Pour mieux nous montrer « la peine de l’évêque » après la mort de son « fils », Jules Nsock, cameraman qui produit des vidéos pour le diocèse, nous invite à visionner dans sa maison le film des obsèques qu’il a fait le 23 mai. « Regardez l’évêque. Il avait maigri. Il était vraiment touché et abattu. Il n’a même pas assisté aux funérailles, dit-il. L’évêque avait vraiment changé. » Sur le mur de son salon, des photos du défunt, seul ou avec le couple présidentiel sont accrochées. Jules Nsock n’écarte pas « la thèse du suicide qui ne sera pas surprenante ».

Un tabou catholique

Approché, Mathieu qui a travaillé pendant treize comme chauffeur de l’évêque n’a pas voulu faire de déclaration. L’abbé Jean-Aimé Amougou, curé de la cathédrale Saint-Sébastien, esquive le tabou de suicide, très puissant au sein de l’Eglise catholique, d’autant plus qu’il est question d’un prélat : « C’est l’histoire et les faits qui parleront de lui. L’heure n’est pas à la parole. L’heure est à la médiation. » Pourtant, sur les réseaux sociaux, la violence de nombreux fidèles catholiques qui traquent ceux qui osent croire au suicide est éloquente.

Rodrigue Tongue, l’un des journalistes vedette de Canal 2 International, l’une des chaînes de télévision privée les plus suivies au Cameroun, a posté sur sa page Facebook : «Cessez de penser qu’un évêque est Dieu le père. On a vu des papes démissionner. Dieu démissionne-t-il ? » Les insultes n’ont pas tardé : « réflexion inopportune », « fantasme fanatique », « blasphème »

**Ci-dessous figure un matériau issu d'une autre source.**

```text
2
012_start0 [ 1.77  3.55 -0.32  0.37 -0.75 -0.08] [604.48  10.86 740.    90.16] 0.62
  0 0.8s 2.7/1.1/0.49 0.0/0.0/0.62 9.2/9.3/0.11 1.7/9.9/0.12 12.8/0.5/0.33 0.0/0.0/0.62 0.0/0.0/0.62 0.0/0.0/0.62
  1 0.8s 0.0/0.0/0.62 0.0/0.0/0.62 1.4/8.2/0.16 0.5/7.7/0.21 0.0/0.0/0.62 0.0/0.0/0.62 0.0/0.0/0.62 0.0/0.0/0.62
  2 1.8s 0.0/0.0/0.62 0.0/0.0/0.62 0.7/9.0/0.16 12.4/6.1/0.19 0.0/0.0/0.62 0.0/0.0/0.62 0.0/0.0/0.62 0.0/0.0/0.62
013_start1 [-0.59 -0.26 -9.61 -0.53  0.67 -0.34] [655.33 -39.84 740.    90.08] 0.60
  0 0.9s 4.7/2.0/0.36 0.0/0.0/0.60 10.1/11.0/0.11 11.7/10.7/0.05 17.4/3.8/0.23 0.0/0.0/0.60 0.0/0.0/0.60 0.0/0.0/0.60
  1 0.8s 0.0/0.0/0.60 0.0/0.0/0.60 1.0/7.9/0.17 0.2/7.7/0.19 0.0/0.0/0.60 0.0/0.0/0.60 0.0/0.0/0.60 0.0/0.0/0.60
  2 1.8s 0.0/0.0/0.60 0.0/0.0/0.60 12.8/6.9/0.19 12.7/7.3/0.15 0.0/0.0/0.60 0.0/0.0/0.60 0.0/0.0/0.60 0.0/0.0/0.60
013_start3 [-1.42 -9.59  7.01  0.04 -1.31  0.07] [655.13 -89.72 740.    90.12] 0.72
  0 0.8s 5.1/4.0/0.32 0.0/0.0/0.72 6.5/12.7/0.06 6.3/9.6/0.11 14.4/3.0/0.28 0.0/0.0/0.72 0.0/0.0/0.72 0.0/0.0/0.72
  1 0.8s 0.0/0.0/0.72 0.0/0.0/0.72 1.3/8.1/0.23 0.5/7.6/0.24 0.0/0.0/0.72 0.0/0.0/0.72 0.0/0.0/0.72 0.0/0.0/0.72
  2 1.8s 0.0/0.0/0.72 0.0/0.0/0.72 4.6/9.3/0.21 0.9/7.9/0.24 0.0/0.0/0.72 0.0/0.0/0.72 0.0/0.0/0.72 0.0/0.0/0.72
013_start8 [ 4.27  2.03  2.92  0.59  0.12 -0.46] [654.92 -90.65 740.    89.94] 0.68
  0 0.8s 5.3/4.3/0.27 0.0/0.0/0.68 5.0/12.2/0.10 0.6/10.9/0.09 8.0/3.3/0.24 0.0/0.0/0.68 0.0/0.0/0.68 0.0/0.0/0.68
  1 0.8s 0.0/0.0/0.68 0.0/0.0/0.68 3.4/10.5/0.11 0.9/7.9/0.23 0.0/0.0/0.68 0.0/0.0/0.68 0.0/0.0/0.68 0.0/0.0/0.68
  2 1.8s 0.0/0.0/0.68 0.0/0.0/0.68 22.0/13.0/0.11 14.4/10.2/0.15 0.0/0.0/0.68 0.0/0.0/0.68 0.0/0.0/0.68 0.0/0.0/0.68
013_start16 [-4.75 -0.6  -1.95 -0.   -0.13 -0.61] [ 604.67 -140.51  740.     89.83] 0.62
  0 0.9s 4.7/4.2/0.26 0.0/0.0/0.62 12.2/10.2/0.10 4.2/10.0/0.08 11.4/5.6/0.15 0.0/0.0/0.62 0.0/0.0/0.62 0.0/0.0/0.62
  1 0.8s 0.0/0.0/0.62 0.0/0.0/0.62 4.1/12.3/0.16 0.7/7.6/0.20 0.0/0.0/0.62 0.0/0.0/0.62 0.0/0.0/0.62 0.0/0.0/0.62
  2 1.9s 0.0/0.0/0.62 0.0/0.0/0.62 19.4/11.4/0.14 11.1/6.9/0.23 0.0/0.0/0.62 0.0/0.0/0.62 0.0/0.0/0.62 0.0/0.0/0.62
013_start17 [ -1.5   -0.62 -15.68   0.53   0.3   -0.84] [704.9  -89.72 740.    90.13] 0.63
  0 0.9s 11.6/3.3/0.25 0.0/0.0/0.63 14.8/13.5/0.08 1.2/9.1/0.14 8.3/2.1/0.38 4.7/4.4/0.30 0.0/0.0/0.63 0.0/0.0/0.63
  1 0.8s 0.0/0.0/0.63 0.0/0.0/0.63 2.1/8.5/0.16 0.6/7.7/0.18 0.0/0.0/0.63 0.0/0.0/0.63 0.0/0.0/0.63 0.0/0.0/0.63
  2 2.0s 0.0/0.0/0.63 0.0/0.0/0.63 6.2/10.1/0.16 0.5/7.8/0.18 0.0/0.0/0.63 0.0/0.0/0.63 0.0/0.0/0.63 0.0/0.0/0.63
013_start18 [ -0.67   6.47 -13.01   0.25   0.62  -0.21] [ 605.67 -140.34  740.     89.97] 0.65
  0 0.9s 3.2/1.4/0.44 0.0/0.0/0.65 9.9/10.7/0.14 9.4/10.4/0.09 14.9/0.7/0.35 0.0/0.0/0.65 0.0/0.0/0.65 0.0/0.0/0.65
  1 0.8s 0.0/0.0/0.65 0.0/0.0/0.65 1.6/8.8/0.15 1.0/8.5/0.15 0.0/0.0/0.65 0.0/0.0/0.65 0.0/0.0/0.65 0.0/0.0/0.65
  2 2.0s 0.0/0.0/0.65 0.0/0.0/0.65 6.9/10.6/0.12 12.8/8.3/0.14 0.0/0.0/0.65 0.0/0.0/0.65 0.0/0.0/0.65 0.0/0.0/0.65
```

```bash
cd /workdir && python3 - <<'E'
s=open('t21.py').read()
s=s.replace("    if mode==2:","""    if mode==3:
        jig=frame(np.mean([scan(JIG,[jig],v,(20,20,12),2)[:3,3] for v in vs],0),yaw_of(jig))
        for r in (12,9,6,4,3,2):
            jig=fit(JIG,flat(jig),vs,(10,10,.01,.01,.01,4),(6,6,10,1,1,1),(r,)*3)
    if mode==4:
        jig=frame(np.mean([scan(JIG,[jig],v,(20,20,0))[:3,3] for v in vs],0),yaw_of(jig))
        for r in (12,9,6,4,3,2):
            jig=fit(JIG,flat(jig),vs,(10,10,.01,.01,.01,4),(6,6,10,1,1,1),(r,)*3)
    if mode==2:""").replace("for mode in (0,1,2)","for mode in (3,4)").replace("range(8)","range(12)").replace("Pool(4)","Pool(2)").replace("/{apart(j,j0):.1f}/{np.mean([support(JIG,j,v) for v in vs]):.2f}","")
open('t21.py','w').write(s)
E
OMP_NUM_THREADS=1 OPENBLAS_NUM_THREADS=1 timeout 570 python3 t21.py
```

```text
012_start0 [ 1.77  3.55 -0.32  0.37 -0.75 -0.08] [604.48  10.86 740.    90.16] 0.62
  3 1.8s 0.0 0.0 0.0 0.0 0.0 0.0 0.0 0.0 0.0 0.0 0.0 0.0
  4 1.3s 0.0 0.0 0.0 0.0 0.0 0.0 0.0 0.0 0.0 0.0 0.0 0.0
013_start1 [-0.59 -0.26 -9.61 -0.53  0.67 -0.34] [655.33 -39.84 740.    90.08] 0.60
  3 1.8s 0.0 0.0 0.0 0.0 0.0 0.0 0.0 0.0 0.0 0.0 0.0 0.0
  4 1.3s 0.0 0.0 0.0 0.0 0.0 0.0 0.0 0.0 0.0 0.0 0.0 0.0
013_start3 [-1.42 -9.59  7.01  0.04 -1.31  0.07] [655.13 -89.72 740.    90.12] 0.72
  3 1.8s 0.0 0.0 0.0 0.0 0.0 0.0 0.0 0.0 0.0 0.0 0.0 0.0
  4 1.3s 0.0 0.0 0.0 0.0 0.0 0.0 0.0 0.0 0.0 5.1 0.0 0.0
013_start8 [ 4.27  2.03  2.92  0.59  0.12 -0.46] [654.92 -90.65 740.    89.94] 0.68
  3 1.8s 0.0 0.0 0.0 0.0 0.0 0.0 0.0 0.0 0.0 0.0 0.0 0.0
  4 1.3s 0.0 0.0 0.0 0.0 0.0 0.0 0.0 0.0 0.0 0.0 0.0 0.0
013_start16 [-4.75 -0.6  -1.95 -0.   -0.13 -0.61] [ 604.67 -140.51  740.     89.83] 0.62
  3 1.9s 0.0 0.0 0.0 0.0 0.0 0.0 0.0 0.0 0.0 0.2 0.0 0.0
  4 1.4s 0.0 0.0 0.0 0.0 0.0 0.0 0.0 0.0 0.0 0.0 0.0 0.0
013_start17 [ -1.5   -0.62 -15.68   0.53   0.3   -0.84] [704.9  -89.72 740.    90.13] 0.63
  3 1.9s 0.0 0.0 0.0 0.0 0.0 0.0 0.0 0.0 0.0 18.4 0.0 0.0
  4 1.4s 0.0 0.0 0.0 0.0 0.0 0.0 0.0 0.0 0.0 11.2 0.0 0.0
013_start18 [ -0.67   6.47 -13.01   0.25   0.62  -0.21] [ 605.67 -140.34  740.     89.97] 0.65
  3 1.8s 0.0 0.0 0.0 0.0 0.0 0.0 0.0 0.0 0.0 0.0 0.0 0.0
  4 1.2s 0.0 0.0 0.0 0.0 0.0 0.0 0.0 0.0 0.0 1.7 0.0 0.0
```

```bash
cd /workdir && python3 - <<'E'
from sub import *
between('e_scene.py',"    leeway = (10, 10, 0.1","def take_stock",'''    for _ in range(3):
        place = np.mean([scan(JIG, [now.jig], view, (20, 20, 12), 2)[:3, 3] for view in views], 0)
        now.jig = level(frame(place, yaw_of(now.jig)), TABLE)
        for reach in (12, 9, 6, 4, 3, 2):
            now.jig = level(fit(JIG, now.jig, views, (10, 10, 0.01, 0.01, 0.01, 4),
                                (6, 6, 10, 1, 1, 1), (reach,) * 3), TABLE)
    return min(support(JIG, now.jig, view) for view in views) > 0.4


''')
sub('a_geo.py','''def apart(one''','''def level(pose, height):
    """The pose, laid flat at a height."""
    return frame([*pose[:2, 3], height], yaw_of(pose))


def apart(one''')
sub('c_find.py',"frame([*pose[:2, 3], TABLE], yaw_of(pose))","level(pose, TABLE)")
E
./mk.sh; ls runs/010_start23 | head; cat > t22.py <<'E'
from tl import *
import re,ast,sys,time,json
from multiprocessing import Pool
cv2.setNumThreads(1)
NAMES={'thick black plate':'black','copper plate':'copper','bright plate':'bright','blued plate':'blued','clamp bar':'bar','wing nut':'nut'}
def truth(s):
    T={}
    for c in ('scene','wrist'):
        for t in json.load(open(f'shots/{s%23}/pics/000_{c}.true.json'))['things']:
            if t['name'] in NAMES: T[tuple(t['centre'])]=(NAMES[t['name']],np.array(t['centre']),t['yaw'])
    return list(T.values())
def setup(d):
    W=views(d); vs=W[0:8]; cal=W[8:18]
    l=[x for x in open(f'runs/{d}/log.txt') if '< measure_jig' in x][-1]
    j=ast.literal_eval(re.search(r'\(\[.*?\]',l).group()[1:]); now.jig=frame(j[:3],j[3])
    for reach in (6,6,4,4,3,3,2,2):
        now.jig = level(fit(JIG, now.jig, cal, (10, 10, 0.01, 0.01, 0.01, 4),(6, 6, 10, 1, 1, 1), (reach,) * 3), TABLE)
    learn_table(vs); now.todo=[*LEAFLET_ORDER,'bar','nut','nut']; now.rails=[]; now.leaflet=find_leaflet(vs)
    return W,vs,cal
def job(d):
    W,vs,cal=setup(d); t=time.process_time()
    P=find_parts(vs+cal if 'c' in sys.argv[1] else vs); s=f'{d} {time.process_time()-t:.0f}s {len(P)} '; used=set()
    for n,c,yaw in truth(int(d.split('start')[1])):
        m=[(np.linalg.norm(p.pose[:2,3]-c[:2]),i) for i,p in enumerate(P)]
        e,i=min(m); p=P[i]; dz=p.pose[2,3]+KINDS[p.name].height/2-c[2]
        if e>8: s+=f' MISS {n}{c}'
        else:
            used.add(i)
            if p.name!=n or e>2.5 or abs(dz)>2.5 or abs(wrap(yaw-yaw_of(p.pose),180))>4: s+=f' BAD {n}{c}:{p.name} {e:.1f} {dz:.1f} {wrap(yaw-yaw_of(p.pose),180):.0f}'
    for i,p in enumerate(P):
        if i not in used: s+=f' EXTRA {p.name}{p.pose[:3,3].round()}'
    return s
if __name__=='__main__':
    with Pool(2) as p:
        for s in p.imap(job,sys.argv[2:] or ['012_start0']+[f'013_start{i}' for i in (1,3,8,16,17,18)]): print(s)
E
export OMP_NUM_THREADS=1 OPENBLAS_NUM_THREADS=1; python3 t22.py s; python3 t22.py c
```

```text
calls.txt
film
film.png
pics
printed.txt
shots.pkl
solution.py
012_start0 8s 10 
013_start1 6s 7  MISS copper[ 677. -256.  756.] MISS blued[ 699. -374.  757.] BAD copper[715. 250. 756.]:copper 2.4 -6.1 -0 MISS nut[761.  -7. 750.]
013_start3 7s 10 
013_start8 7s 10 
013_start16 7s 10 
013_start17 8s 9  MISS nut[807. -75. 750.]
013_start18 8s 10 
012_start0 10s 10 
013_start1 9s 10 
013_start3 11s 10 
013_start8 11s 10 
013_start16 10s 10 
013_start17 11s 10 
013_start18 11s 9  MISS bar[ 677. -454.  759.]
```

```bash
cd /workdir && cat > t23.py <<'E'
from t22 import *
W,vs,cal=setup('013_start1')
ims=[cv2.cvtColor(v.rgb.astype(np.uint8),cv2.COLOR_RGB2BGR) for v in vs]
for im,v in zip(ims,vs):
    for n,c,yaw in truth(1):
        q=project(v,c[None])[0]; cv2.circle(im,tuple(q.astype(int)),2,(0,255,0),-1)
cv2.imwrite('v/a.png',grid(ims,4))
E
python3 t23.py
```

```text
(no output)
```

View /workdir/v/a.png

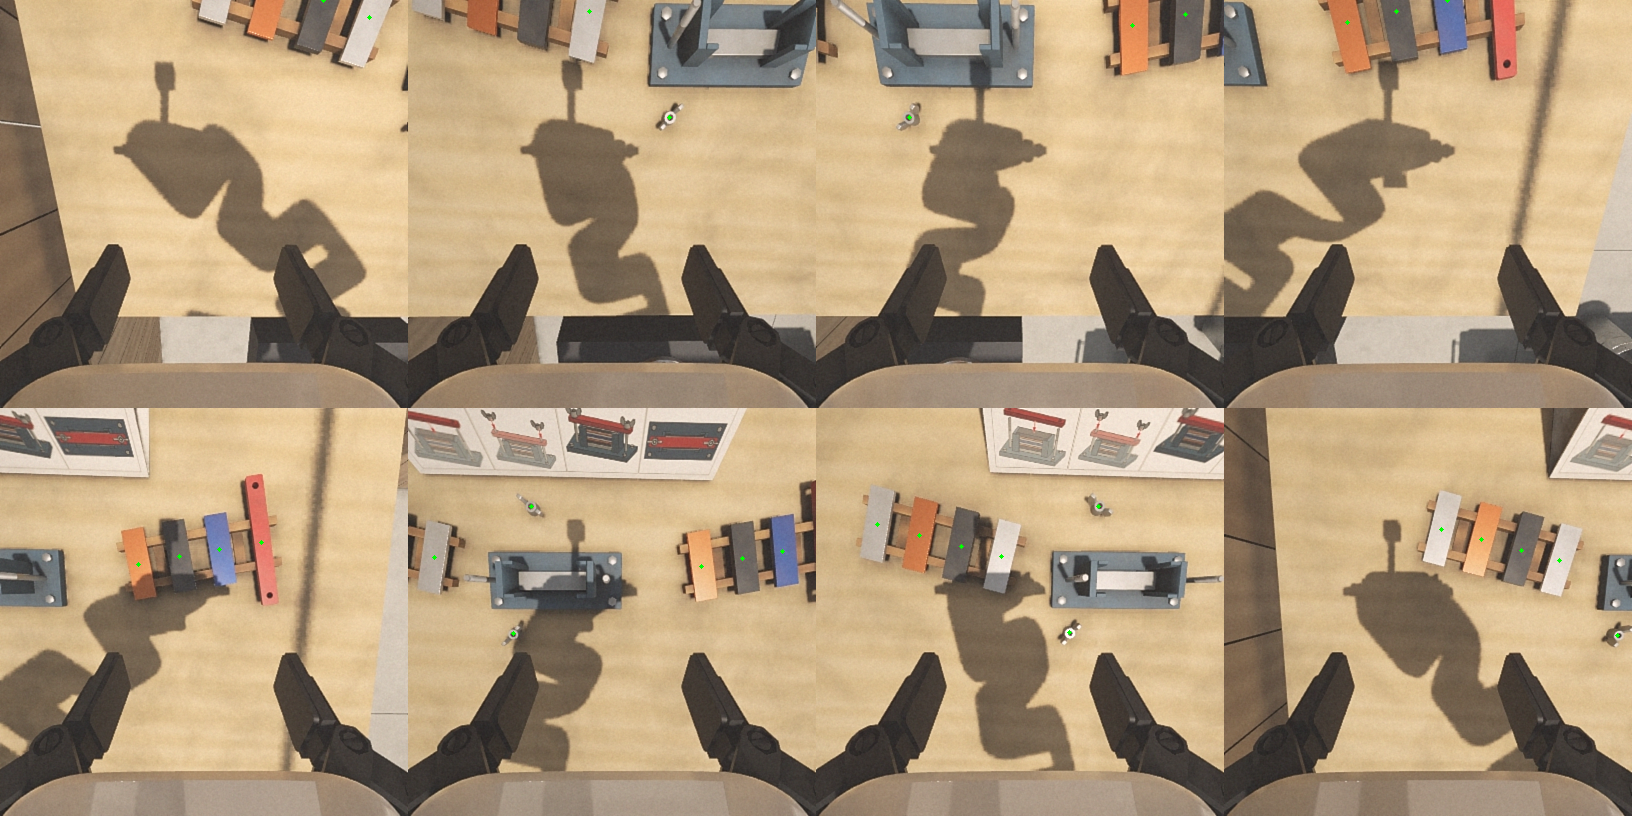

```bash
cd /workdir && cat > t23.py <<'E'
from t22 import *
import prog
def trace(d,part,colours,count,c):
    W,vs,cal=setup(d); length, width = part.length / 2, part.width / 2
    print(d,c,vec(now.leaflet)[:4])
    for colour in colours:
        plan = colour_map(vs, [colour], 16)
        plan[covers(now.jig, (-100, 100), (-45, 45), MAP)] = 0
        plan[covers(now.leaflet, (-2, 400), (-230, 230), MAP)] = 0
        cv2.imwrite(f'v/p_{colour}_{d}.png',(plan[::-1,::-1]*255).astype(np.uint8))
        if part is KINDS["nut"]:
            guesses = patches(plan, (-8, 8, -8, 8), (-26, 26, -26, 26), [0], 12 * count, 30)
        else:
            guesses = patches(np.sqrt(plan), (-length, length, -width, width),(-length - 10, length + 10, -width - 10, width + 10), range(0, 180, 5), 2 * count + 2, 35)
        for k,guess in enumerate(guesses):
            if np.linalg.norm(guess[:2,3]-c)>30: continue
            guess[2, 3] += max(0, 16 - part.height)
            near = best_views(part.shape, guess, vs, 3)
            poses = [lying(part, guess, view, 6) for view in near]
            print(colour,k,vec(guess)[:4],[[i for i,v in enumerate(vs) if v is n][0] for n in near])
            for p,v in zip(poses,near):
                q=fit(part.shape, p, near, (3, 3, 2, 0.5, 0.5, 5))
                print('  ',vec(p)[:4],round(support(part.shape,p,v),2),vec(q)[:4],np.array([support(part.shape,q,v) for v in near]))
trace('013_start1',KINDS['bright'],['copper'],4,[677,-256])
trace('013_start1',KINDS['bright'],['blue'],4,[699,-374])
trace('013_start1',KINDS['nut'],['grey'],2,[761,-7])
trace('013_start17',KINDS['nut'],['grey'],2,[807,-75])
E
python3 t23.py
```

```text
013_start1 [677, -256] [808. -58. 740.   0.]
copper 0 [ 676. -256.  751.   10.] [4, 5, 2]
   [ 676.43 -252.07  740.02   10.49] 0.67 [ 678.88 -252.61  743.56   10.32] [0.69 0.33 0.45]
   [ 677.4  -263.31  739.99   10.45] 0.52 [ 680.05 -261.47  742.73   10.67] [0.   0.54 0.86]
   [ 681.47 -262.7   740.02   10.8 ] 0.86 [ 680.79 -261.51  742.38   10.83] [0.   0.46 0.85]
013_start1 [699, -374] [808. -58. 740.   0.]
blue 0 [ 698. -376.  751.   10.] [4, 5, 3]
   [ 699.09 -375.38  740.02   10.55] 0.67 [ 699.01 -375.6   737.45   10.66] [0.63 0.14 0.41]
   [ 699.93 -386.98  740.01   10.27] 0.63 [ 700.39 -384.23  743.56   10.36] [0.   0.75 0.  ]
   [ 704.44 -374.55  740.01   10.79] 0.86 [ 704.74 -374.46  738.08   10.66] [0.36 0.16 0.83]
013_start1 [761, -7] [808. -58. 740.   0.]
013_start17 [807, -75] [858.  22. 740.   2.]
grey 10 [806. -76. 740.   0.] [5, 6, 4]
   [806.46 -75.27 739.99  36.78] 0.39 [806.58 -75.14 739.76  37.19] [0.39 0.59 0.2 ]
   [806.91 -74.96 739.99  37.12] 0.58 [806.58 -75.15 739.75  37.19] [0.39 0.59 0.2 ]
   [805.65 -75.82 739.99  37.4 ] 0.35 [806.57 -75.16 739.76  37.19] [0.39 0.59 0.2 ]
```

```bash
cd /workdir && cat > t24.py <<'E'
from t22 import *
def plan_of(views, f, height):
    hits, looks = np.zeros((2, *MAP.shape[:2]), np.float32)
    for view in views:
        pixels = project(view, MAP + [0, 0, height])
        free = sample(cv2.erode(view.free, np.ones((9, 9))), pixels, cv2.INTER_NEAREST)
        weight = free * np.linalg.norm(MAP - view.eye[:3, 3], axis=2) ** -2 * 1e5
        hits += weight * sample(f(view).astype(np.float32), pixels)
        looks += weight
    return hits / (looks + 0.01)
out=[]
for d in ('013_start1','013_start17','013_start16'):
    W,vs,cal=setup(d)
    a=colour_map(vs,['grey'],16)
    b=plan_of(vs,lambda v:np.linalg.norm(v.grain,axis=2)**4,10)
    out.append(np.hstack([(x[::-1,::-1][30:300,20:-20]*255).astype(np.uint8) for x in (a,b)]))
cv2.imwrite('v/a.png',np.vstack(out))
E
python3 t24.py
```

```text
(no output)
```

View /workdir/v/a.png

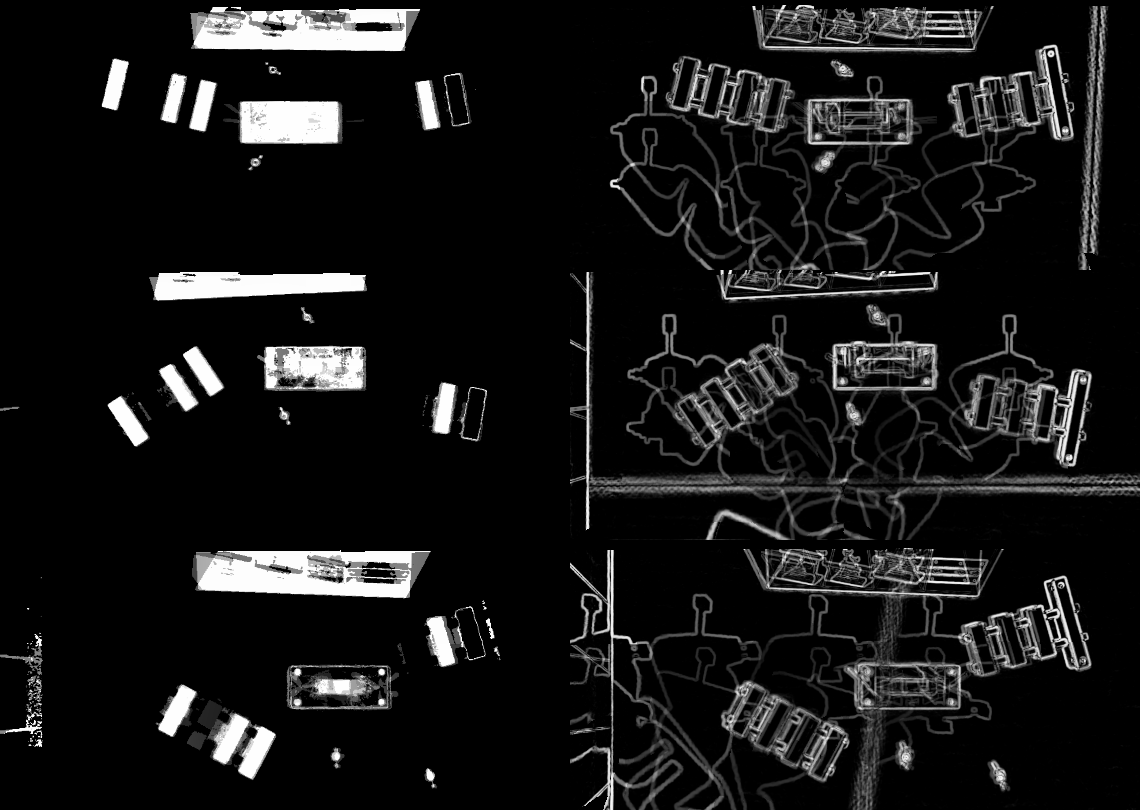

« Les fidèles sont perdus. Ils vivent dans le déni et réagissent avec passion. L’Eglise est le seul lieu d’espoir fiable et honnête pour de nombreux Camerounais. Si l’évêque à qui ils confient leurs problèmes, celui-là qui fait parfois des impositions des mains pour les guérir, les aide à trouver du travail, un mari, se suicide, alors l’avenir est vraiment sombre », explique Lazare Edingélé qui ne craint pas les représailles. Lui, dit-il, est un catholique « dépassionné ».